Friday, November 3, 2017

Don't plan to much!

Right now I get bombarded with people that want meetings to plan stuff. One of the big jokes we do between record labels is the urge to plan all things. Sure, don't get me wrong, you need plan stuff but I just wonder how many meetings I'm mainly sitting there and plan stuff that is out of our control.

One band, I remember in particular was masterminds on that. They always wanted meetings to plan the future. The first one was okay we made up some lose strategies. Yes lose everything in this business is changing very fast so whatever you plan around a release usually change pretty fast since it goes in different plans you couldn't expect. On the second meeting a week after really not much had happened, they still were in recording mode. On the meeting a two weeks after it was still there, same things just that the recording was done. After a while, I realize all these meetings was merely just to keep the dreams alive. They wanted to paint up the picture of what was coming with this single they were recording, and it was in the best way of meetings with the record label, manager or publisher. The meetings really didn't lead anywhere or any good decisions were made.

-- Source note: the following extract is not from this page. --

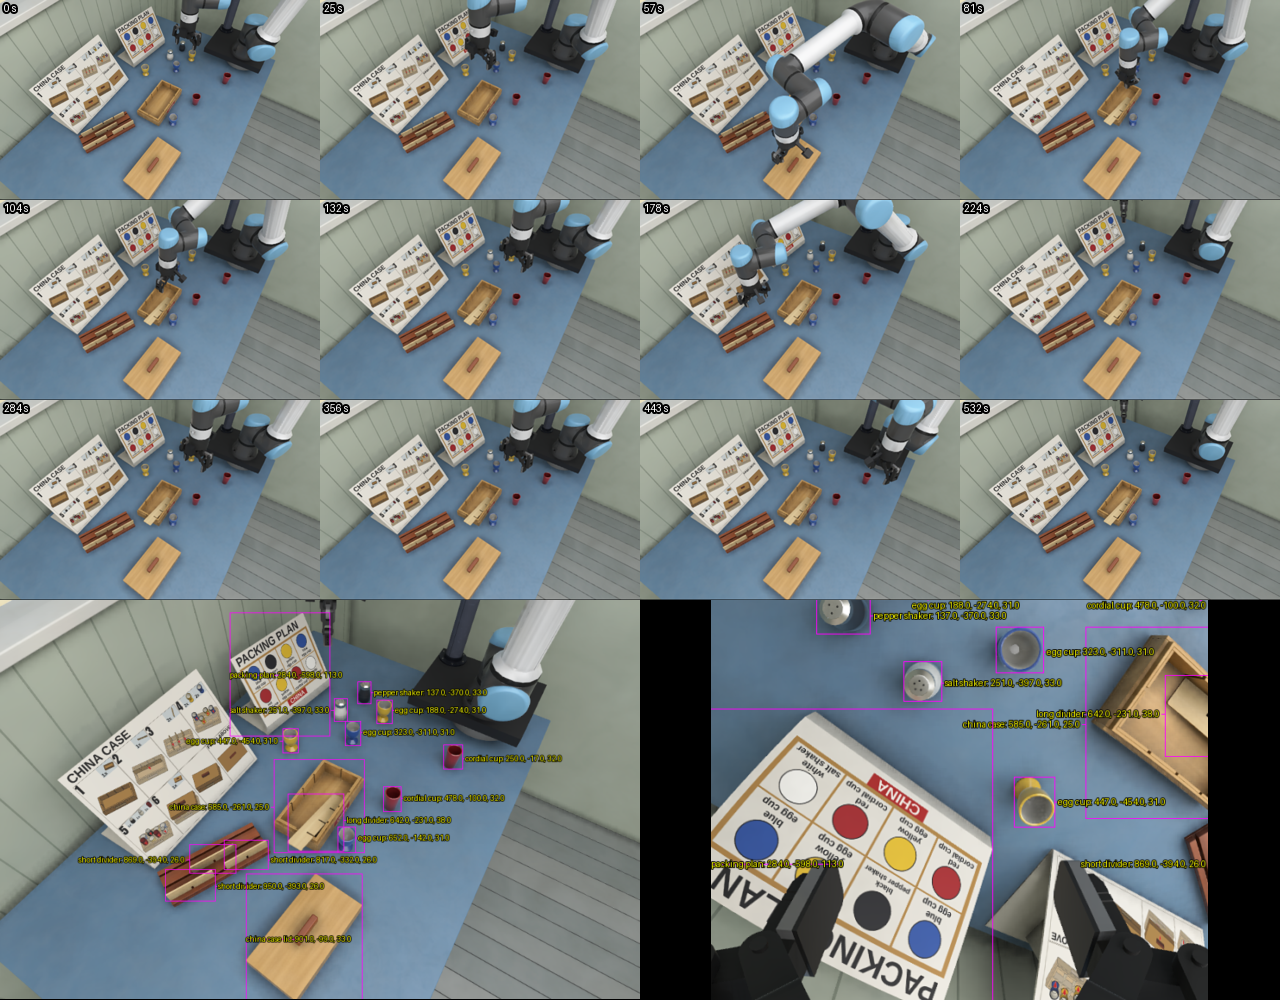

In the end, I just got tired of just wasting my an hour of my time so I started to create stuff to make things happen. Then it all came to a halt. Suddenly there were things to do not just talk. Then it became an issue. Things need to be done that was not fun, the fun was talking about it.

Then you have the meetings where people want to have meetings just to ask you what is going on. These are the meetings that we usually joke about. Mainly it's when the artist has released something and comes in the meeting thinking that we should focus more on radio for example. The thing is that of course we already sent to radio and no they were not that interested. That we would focus on it won't help a shit all the people that need to know already know. What happens is that you then throw into the artist what are your planning, what gigs or things are you ongoing so we can update the radio with that information? In 95% of the cases, they don't have anything. What happens then is that the artist thinks we don't do our jobs but in reality, we mainly see them as idiots complaining not understanding what is expected. The case is that the artist or their representatives think that they know what job we are doing and have easy solutions to really complex problems. These meetings are really pointless.

The meetings are really when something is happening. The artist get booked to a big festival and PR is needed to update the media, that calls for a meeting. Or the artist has sent new songs and pictures and want our opinion, that could be a good meeting and we can update how we should proceed.